FACTS AND PROCEDURAL BACKGROUND

I. Facts

A. The family , the trust and the trust amendment

Robert and Virginia Gorman (collectively, parents) married and had two children—appellant Susan Gorman Gerke (daughter) and respondent James Robert Gorman (son). Between them, daughter and son had three children of their own (collectively, grandchildren).

In 1996, the parents executed a family trust. The trust named the parents as co-trustees while both were alive, named the surviving parent as sole trustee should one of them die, and named son and daughter as co-trustees once both parents died. Ultimately, the trust provided that 82 percent of the trust's assets would be evenly split between son and daughter, and the remaining 18 percent would be evenly split among the grandchildren. Among other things, the trust provided that "[t]he trustee may permit any beneficiary to reside upon or occupy any real property in the Trust Estate or use any personal property in the Trust Estate, upon such terms, provisions or conditions as the Trustee determines."

In June 2009, Robert amended the trust. Instead of son and daughter being co-trustees following his death or incapacity, daughter was named as primary successor trustee and son as secondary successor trustee. By this time, Virginia had passed away and son had been convicted and imprisoned for felony child molestation.

We use the parents' first names for ease of reference. We mean no disrespect.

B. Daughter becomes trustee

Due to Robert's mental incapacity, daughter began serving as the trustee of the trust in June 2009, although she would sometimes consult with Robert. Robert was suffering from dementia, and at times it was so severe that he would think daughter was his girlfriend.

Between July 2009 and March 2011, daughter moved Robert into her home in northern California and cared for him. Between March 2011 and Robert's death in September 2015, daughter placed Robert in three different skilled nursing facilities. Daughter used trust assets to pay $220,551.20 for Robert's nursing care, but the trust suffered a $96,234.15 judgment after she left bills unpaid at the last facility.

In July 2012, daughter moved into her father's house on Golden Meadow Drive in Rancho Palos Verdes (the family home). The house was an asset of the trust. Daughter lived there without paying rent until July 2017.

Although the parties stipulated that daughter moved out in June 2017, the trial court found that she remained until July 2017 based on statements that she was still in the house at the end of June 2017, and that an unlawful detainer action had yet to be filed. Daughter does not challenge that finding on appeal.

As of June 1, 2009 (right before daughter took over as trustee), the trust's assets included the family home, liquid assets of $574,759.55 in five different brokerage and bank accounts, monthly retirement-related income of $4,786.76 and quarterly dividend income of $681.12. By June 1, 2017, the trust's liquid assets had been depleted to $4,455.50; the trust owed $20,012.71 on a line of credit; the trust had not paid the property taxes on the family home since 2012; and, as noted above, the trust had suffered a $96,234.15 judgment.
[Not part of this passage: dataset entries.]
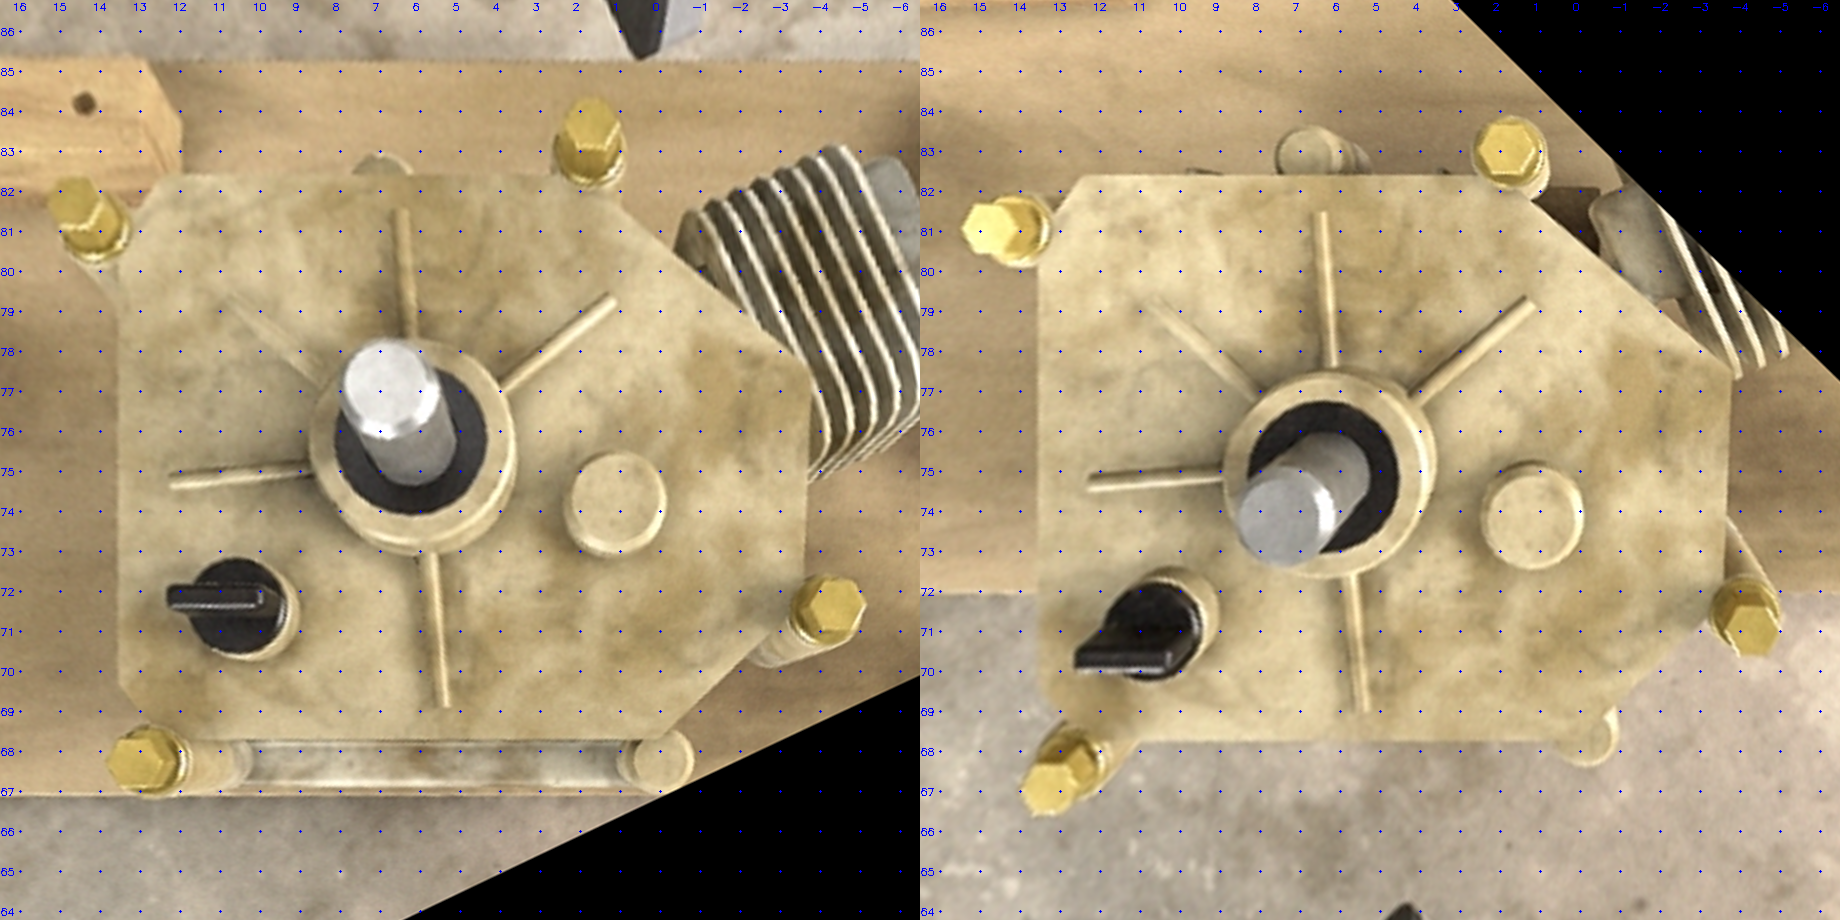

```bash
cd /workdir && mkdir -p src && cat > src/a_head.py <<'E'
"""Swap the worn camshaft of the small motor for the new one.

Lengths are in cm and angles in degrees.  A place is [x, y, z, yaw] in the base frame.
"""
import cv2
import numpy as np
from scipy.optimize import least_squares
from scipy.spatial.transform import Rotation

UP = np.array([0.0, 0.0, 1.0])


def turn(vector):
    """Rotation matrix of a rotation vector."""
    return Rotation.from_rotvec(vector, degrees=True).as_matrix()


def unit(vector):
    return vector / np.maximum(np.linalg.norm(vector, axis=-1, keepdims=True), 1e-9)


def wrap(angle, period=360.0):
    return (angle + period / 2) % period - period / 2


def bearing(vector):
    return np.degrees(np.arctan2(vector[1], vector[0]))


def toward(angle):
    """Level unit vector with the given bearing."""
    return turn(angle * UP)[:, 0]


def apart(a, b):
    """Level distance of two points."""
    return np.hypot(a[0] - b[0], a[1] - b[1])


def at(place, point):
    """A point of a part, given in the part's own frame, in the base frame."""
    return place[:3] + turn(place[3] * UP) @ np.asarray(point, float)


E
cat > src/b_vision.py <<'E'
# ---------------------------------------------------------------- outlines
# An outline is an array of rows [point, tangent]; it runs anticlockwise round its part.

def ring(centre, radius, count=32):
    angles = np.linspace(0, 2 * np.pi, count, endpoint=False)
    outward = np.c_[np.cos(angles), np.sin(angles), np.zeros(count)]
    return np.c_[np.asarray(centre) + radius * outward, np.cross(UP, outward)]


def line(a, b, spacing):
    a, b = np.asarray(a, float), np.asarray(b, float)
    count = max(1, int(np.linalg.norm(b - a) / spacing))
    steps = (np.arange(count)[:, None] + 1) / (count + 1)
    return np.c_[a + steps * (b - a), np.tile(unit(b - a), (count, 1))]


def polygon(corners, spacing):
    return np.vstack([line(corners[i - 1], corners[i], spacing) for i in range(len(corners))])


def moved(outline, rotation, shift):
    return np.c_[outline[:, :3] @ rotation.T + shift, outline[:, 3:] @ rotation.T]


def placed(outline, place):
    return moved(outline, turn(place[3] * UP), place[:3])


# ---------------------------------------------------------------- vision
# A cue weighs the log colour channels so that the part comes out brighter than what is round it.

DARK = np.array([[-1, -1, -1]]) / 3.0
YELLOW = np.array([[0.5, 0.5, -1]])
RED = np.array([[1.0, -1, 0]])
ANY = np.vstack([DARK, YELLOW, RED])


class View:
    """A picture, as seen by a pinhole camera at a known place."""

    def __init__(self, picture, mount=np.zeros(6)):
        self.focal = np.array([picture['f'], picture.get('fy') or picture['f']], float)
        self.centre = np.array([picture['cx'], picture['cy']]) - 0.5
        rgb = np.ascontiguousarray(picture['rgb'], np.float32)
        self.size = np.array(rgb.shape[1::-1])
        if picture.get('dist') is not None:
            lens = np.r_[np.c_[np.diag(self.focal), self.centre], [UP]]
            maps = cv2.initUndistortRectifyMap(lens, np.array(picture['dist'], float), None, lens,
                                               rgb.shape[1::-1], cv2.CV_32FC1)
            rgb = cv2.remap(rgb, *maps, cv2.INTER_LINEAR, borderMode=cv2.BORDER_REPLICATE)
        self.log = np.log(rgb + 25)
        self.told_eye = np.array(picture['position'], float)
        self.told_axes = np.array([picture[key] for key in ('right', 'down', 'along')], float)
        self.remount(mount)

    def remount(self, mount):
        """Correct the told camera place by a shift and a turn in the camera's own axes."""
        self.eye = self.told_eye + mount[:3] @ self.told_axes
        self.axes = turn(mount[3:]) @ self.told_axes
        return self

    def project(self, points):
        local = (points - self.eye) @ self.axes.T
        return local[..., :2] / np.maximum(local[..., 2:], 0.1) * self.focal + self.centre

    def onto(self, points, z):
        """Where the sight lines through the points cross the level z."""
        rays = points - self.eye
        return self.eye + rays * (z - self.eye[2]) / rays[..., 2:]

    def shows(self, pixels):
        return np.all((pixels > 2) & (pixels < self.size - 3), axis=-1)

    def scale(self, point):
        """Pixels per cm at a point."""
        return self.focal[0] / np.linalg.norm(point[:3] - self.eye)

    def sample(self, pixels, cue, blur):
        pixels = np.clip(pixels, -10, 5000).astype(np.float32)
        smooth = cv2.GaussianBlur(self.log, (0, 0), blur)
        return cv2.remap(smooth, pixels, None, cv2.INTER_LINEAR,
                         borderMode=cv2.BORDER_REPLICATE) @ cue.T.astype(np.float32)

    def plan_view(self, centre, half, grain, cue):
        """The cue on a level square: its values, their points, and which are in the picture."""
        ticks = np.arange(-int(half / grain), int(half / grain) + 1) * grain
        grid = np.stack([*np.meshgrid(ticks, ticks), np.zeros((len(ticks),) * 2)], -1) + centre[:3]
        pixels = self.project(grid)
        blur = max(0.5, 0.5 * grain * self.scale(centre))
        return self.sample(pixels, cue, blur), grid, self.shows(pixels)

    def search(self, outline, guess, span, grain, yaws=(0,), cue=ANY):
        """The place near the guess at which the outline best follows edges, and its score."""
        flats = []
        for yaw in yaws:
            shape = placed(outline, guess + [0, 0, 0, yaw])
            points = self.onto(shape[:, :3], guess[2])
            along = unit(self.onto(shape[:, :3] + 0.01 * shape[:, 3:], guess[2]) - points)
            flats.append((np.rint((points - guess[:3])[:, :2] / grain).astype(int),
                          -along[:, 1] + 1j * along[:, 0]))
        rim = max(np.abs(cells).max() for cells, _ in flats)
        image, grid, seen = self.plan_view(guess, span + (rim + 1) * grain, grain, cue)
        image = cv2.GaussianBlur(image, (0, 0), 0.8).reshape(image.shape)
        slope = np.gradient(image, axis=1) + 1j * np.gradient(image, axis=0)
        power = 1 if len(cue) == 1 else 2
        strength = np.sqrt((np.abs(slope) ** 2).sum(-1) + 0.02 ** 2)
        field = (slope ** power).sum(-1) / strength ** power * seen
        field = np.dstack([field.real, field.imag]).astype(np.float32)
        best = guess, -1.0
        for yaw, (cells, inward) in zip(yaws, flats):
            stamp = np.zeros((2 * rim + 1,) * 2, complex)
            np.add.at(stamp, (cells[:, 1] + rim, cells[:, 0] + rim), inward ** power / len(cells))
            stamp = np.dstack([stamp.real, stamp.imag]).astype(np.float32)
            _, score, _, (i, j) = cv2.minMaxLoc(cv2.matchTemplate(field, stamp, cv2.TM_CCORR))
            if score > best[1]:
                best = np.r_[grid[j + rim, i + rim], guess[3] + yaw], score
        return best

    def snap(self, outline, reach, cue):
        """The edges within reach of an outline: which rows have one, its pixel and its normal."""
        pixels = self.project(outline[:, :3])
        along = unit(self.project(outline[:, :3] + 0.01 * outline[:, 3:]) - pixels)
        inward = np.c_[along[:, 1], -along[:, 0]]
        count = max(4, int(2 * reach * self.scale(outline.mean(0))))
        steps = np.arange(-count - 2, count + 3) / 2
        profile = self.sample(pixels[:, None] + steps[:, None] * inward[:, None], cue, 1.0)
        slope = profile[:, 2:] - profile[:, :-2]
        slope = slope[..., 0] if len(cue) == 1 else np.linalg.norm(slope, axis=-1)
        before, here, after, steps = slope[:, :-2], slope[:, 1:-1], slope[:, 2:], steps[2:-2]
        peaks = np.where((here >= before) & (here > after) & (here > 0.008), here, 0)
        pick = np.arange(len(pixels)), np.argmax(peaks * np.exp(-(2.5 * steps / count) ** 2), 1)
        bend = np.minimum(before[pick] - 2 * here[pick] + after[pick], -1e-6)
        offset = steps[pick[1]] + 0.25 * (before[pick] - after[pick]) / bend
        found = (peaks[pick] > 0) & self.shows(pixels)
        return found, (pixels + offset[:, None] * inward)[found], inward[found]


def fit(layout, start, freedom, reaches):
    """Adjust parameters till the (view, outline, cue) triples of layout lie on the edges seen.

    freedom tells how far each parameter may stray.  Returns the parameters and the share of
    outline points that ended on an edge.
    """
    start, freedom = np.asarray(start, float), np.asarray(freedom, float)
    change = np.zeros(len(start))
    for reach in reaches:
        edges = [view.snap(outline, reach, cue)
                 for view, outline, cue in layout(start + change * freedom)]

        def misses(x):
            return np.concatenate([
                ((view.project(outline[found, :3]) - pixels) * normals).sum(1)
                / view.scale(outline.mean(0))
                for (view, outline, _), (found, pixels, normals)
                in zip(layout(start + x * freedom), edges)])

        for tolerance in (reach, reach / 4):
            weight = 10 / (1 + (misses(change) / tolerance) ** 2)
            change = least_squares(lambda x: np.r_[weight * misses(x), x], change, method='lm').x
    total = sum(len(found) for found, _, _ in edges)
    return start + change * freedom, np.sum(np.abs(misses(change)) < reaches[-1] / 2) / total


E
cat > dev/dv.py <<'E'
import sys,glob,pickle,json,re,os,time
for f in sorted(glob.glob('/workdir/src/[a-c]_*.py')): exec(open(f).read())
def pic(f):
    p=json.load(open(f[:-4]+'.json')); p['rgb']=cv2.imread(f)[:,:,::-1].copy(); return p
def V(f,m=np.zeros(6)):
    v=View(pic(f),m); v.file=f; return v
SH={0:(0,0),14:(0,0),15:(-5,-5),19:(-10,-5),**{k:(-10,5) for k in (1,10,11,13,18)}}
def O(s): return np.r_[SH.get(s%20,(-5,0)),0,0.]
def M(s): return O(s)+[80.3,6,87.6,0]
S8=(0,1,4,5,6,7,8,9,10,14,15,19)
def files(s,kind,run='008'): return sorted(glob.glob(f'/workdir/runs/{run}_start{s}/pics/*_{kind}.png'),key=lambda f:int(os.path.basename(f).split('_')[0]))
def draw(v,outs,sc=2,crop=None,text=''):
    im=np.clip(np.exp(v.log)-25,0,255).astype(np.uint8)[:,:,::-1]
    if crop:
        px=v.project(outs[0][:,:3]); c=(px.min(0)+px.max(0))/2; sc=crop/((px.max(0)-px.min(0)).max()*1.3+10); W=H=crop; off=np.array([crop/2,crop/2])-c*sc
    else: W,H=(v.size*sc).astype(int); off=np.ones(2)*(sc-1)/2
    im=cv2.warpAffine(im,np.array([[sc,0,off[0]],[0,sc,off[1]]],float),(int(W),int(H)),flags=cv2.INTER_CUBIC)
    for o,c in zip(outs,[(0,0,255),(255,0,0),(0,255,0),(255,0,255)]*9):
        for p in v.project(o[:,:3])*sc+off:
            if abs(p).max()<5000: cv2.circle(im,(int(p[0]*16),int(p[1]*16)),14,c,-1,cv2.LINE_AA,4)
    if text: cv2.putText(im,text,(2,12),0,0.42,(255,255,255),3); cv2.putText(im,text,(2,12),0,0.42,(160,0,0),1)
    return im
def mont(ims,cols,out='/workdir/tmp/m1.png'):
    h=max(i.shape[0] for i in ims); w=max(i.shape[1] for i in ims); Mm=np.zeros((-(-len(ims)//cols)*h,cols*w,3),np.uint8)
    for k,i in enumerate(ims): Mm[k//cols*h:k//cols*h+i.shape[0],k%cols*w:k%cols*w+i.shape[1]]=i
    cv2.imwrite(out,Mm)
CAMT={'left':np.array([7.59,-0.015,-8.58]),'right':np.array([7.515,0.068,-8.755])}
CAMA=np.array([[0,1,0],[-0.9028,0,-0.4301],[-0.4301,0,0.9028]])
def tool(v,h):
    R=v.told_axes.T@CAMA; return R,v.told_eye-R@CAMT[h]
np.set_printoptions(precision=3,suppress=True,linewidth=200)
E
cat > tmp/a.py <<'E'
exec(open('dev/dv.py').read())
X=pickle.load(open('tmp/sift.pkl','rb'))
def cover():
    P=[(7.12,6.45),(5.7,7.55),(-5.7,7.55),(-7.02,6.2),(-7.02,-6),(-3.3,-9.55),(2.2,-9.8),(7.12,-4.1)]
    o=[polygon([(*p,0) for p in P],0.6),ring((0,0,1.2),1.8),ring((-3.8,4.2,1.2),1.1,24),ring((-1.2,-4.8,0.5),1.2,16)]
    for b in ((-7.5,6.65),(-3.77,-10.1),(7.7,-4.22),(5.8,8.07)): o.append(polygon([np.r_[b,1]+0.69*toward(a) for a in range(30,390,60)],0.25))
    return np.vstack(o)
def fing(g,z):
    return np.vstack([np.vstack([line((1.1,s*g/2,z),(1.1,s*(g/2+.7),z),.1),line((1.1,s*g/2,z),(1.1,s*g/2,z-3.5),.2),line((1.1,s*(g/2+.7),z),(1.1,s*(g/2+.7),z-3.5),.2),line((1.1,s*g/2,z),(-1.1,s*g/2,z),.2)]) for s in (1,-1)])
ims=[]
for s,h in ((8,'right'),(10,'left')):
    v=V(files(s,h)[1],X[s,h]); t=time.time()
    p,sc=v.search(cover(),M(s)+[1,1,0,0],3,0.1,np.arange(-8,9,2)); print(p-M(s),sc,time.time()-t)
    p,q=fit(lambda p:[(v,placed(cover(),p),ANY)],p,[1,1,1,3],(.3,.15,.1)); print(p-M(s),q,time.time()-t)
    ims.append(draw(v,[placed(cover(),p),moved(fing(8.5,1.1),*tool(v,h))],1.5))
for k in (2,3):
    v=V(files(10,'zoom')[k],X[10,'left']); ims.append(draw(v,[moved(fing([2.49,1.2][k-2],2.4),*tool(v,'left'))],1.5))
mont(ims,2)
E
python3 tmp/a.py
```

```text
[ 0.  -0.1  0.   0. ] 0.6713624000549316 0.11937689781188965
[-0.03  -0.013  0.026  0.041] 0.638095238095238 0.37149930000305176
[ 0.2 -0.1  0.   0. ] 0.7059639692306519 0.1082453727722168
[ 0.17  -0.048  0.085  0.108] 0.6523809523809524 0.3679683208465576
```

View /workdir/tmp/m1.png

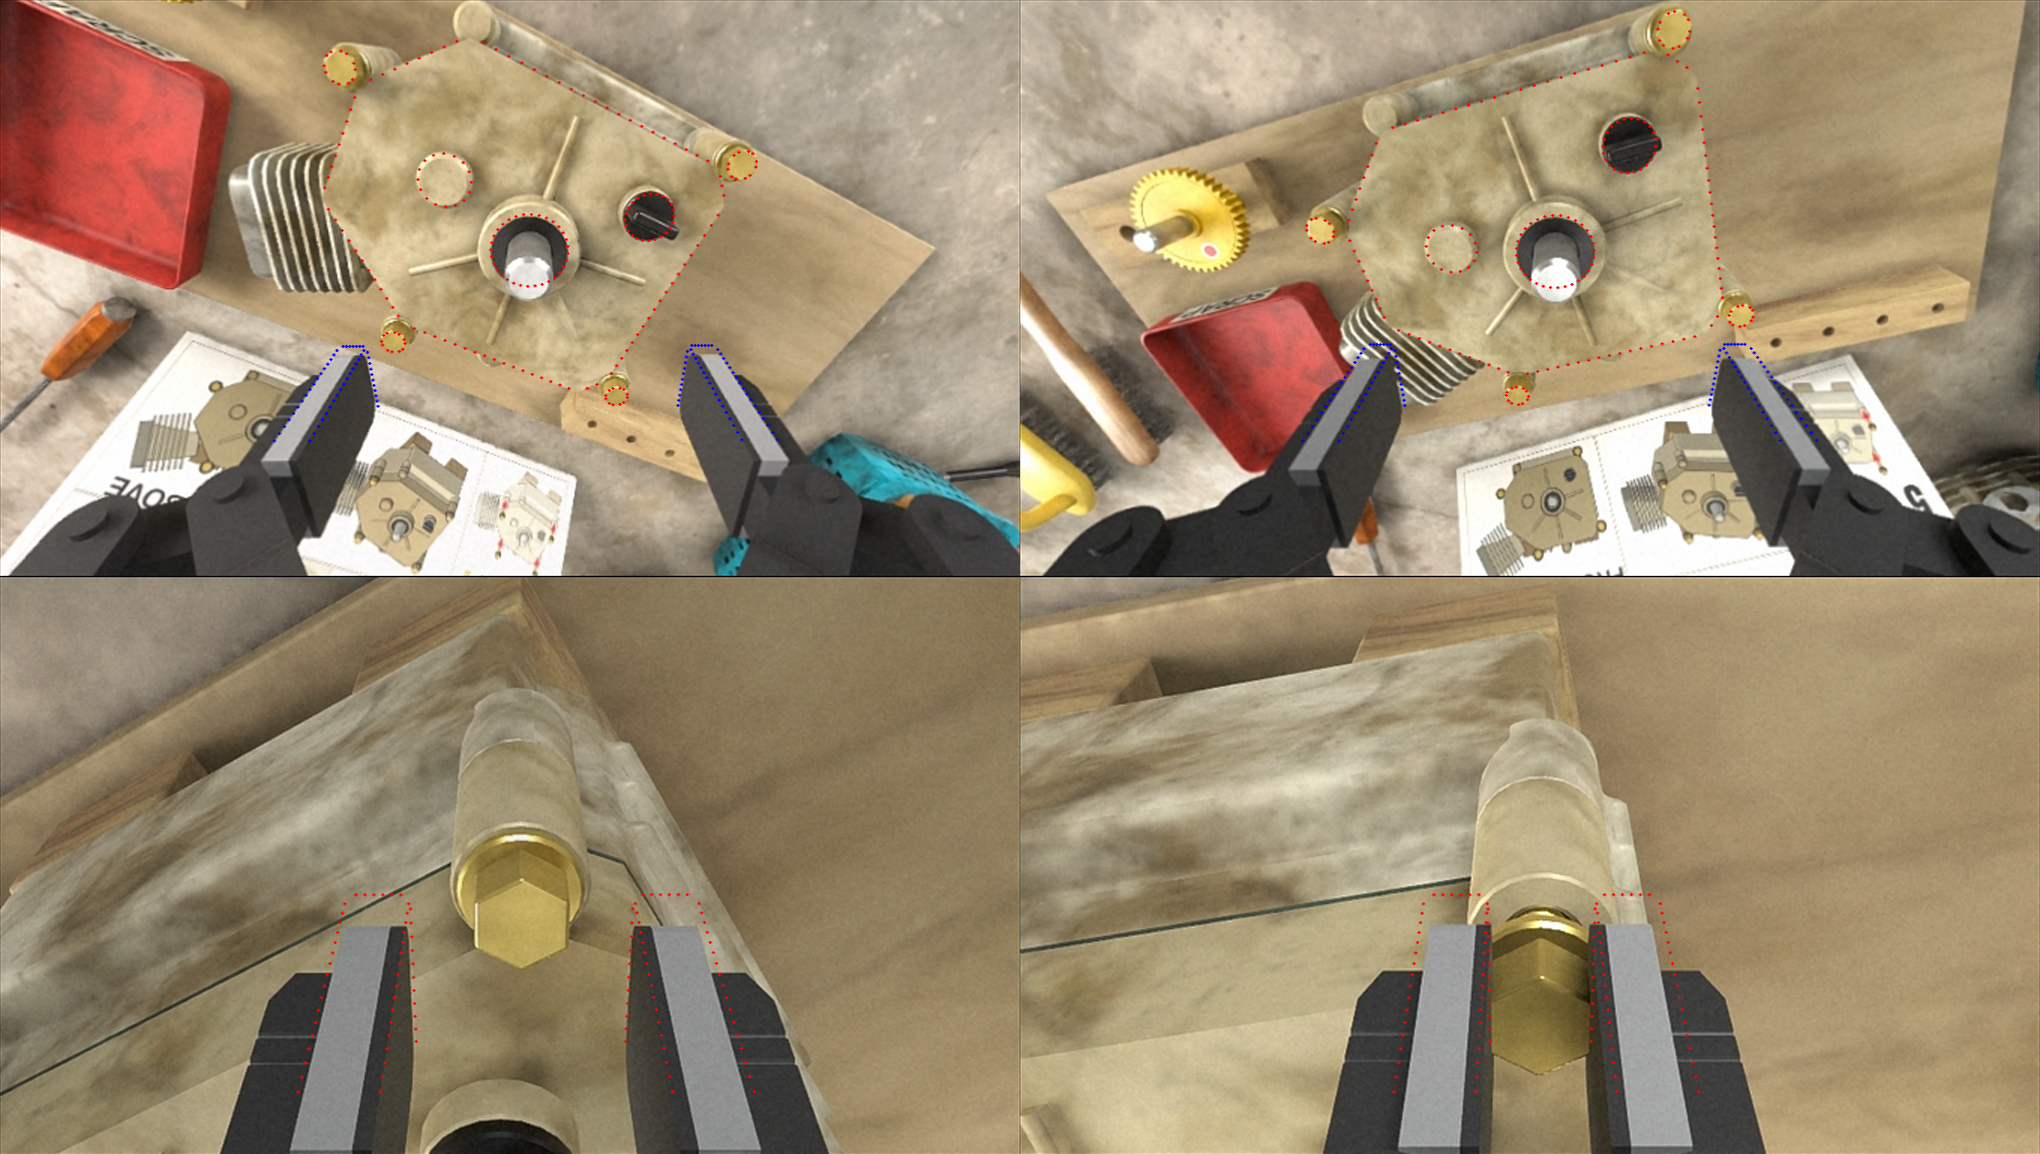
Bank records reflect that daughter wrote herself checks drawn on the trust-held accounts totaling $593,900; directly transferred $7,500 to one of her accounts; and used money from the trust-held accounts to pay for purchases from dozens of retailers, including Amazon.com, J. Crew and Williams-Sonoma.

II. Procedural Background

In January 2016, son filed a verified petition pursuant to Probate Code section 17200 alleging (1) breach of trust, (2) undue influence, and (3) elder abuse. He sought an accounting of the trust's assets and a copy of the trust documents. In a supplemental petition filed in August 2016, son asked the probate court to remove daughter as trustee and confirm him as the sole trustee.

All further statutory references are to the Probate Code unless otherwise indicated.

Daughter never filed any objections to son's petitions.

After several continuances, the court in October 2016 ordered daughter to produce an accounting of the trust's assets from June 2009 onward (that is, during the time she has served as trustee). The court set a deadline of December 30, 2016, and a hearing for February 7, 2017.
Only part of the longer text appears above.